En Sıcak Konular

Cengiz Çandar


Cengiz Çandar
0 0 0000

Dersim geri geldi; Tunceli gitsin artık...



Dersim’in Onur Öymen sayesinde ‘geri döndüğü’nü, CHP yetkilisinin bir bakıma ‘hayırlı’ bir işe vesile olduğunu düşünenlerden biriyim ben de. ‘Açılım’ın TBMM çatısı altında görüşülmesi sırasında, kimisine göre, yaptığı ‘talihsiz’ konuşmadan ötürü değil sadece. Sözlerine sahip çıkarak ve üstelik bir de Kemal Atatürk isminin arkasına saklanarak CHP’nin ‘ideolojik’ duruşunu gözler önüne serdiği için.
Zaten öyle olmasaydı, Deniz Baykal, Aleviler kıyameti kopardığı sırada yanına Onur Öymen’i alıp CHP grup toplantısına birlikte girmez, yanyana oturmazdı.
Öylece, CHP Genel Başkanı, kendisi için daha ‘öncelikli’ olanın Alevi oyları değil, CHP’nin bir ‘ceberrut devlet partisi’ olarak ‘ideolojik tutarlılığı’ olduğunu sergilemiş oldu.
Nitekim, Gandi Kemal’ diye ‘tesemmüm’ edilen Tuncelili Kemal Kılıçdaroğlu da 24 saatlik bir gelgitten sonra hizaya geldi. ‘Konu kapanmıştır’ diyerek Onur Öymen’in yol açtığı gelişmenin ‘AKP ile DTP’nin CHP’yi zayıflatma işlemi’ olduğunu öne sürerek, Dersimlilikten kendini ayırdı.
Kemal Kılıçdaroğlu, o nedenle Dersimli değil Tuncelili.
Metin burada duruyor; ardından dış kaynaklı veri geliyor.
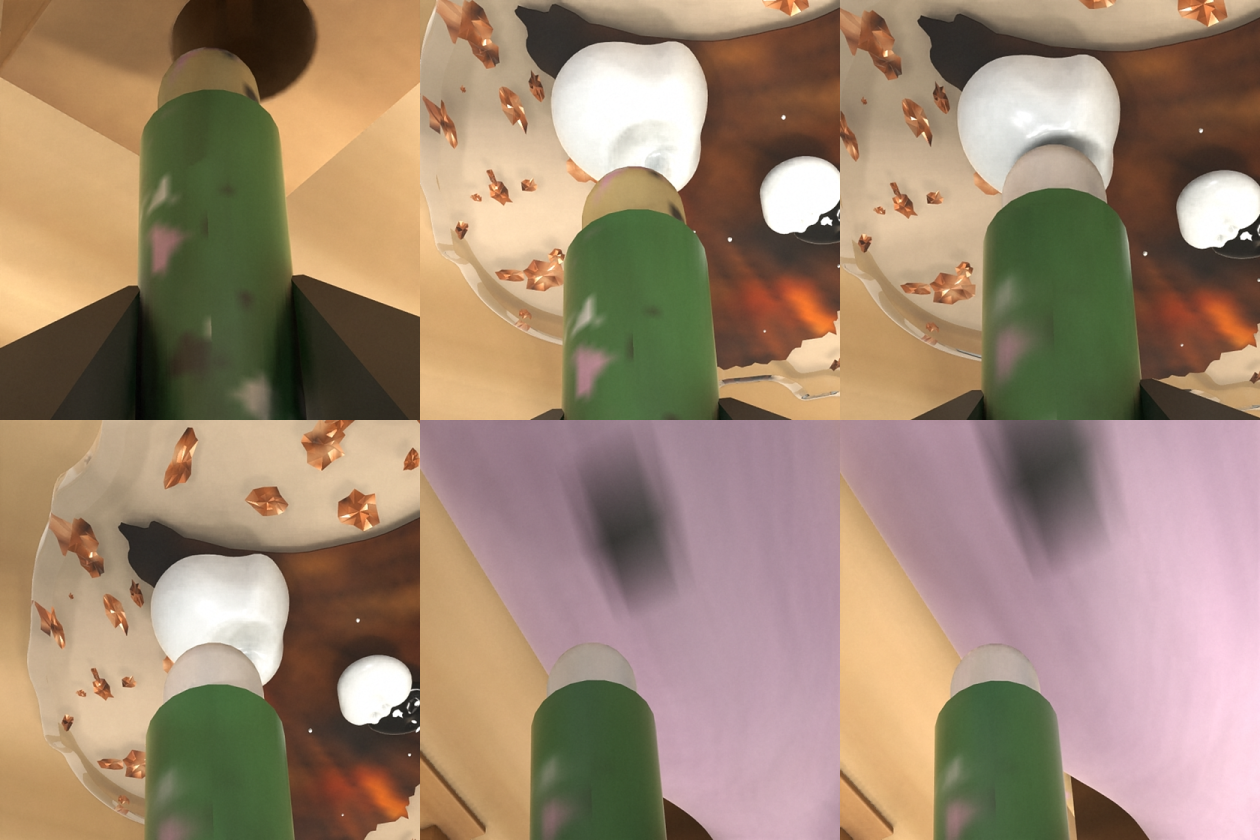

Siyaset sahnesinde devletin istihdam ettiği ‘korucu aşiret mensubiyeti’ni Dersimli Kürt-Alevi mensubiyetine tercih etmiş durumda. Bu yönüyle tek bir şeye benzemiyorsa, koca Britanya İmparatorluğu’na karşı yüzmilyonlarca insanı ‘sivil itaatsizlik’ zemininde ayağa kaldıran Mahatma Gandi’ye benzemiyor. Kılıçdaroğlu, ‘Dersim Katliamı’nı gerçekleştiren çizginin savunucuları Deniz Baykal-Onur Öymen hattına bazı itirazları olmakla birlikte- ‘itaatkar’ birisi.
Gelgelelim, Onur Öymen’le birlikte yakın tarihimizin en dibi kazanlarından birinin kapağı açıldı; Tunceli Dersim’leşti artık.
***
Tunceli isminin Dersim olarak değiştirilmesinin böylece önü de açılmış oldu. Malum, yüzyıllar boyu tarihte Dersim olarak anılan bölgenin adının Tunceli diye değişmesi 1935’e dayanıyor. Devletin ‘Tunç Eli’nin bölgenin disipline gelmeyen ahalisinin tepesine bir yumruk olarak inmesini, ineceğini uyaran bir isim olarak saptanmıştı Tunceli.
İsmin kökeninde hiçbir tarihi ve anlamlı bir gerekçe yok. Devletin gerektiğinde vatandaşına zulmedebileceği ‘uyarısı’ var. Öyle de oldu. 1937’de Tunceli Dersim’in üzerine ‘katliam’ olarak iniverdi.
Ne ki, ‘isyan’ın adına ‘Tunceli İsyanı’ denmedi yine de. Hem tarih kayıtlarına, hem de o günden bugüne tüm kuşakların zihnine ‘Dersim İsyanı’ olarak geçti.
‘Açılım’ın TBMM’de görüşülmesi sırasındaki Onur Öymen’in tanımı sayesinde, bu da düzeltildi; bizzat Başbakan Tayyip Erdoğan’ın ağzından ‘Dersim Katliamı’ diye ifade edilmiş olduğuna göre, ‘Dersim İsyanı’nı, doğru biçimde ‘Dersim Katliamı’ olarak anmak gerekiyor.
1937’de olanın ne olduğuna ilişkin tartışma devam etse bile, coğrafi isim değişmiyor: Dersim.
Dolayısıyla, Tunceli ile vedalaşmakta Dersim’i kabullenmekte yarar var. Zaten hem Dersimliler, hem de olmayanlar artık Tunceli’yi telaffuz etmez oldular.
‘Açılım’ın en heyecan verici yönlerinden biri olan ‘değiştirilmiş yer isimleri’nin iadesinin lafı pek edildi ama uygulama bir türlü başlayamamıştı. Cumhurbaşkanı Abdullah Gül’ün Bitlis’in Norşin ilçesinden Güroymak- geçerken, ‘Merhaba Güroymaklılar’ yerine ‘Merhaba Norşinliler’ demesinin ve çılgınca tezahüratla karşılanmasından bu yana üç ay geçti. Artık hiç değilse bu konuda kımıldamanın da zamanı geldi, geçiyor.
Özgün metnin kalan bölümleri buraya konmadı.